What is Typhoid?

Typhoid fever is caused by the bacterium Salmonella typhi. A related illness is caused by a close cousin, Salmonella paratyphi. Spread occurs via contaminated food and water, often in areas with poor sanitation and hygiene. Typhoid fever is characterized by high fever, generalized weakness, abdominal pain, and severe headache. Left untreated, the infection can lead to complications such as intestinal perforation and even death. Treatment involves antibiotics. Prevention focuses on good hygiene practices, food safety, screening and identifying carriers especially among food handlers, and, in some cases, vaccination.

In Southeast Asia, Typhoid poses several challenges. Diagnosis requires astute and experienced clinicians. Confirmatory tests such as blood cultures, stool cultures and bone marrow culture are rarely available except for select cities with bustling healthcare hubs. The majority of healthcare providers are expected to make a diagnosis based on clinical suspicion and a few basic lab tests.

What is the Widal Test?

If you are living in or traveling through Southeast Asia, chances are a doctor has ordered a Widal test for you when you’ve had a fever.

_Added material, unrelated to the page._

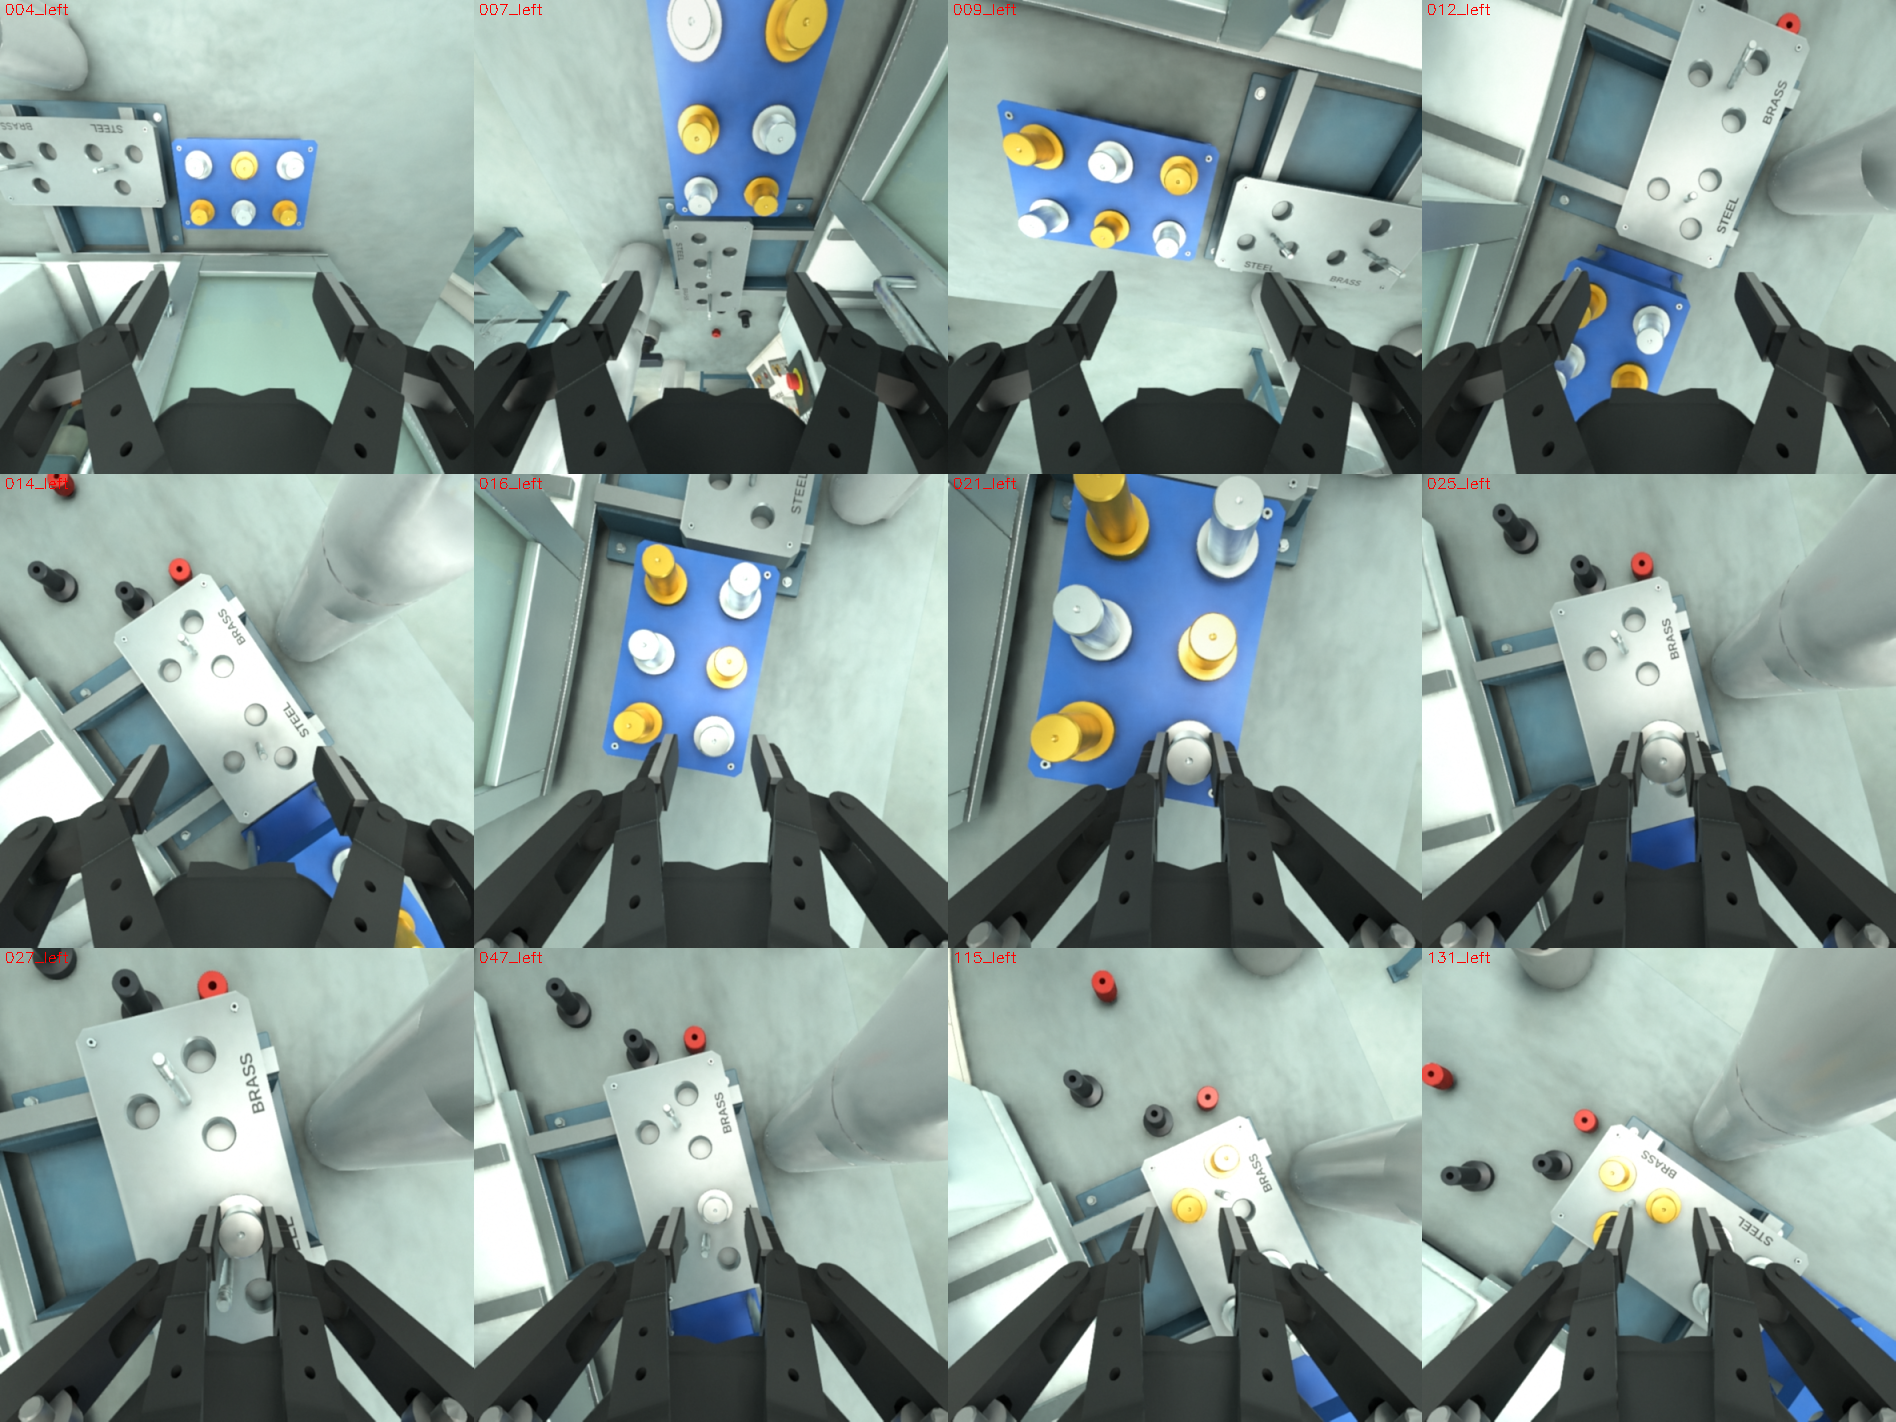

The Widal test is a serological test used to diagnose typhoid fever and other salmonella infections. It detects antibodies in the blood that are produced as a response to the Salmonella type and paratyphi bacterial antigens. The test works by mixing the patient's blood (specifically, the serum) with these specific bacterial antigens. If the antibodies in the serum react with the antigens, the curdling, or agglutination, indicates a positive result, suggesting a current or past infection with Salmonella typhi or Salmonella paratyphi.

The Widal Test has been around for over 100 years, is widely available, and is relatively inexpensive. So what’s the problem?

Two wrongs, to be precise. Here’s why:

False positives can occur due to previous infections, vaccinations, unrelated infections and a host of other factors. When we analyze the performance of the Widal test, we see it has average specificity, very good negative predictive value, and very poor positive predictive value for the diagnosis of Typhoid fever. In lay terms: If it lights up positive, it may or may not be Typhoid/Paratyphoid fever. In fact, it may have nothing to do with an infection at all. However, if the test is negative, it can be helpful in excluding Typhoid/Paratyphoid fever.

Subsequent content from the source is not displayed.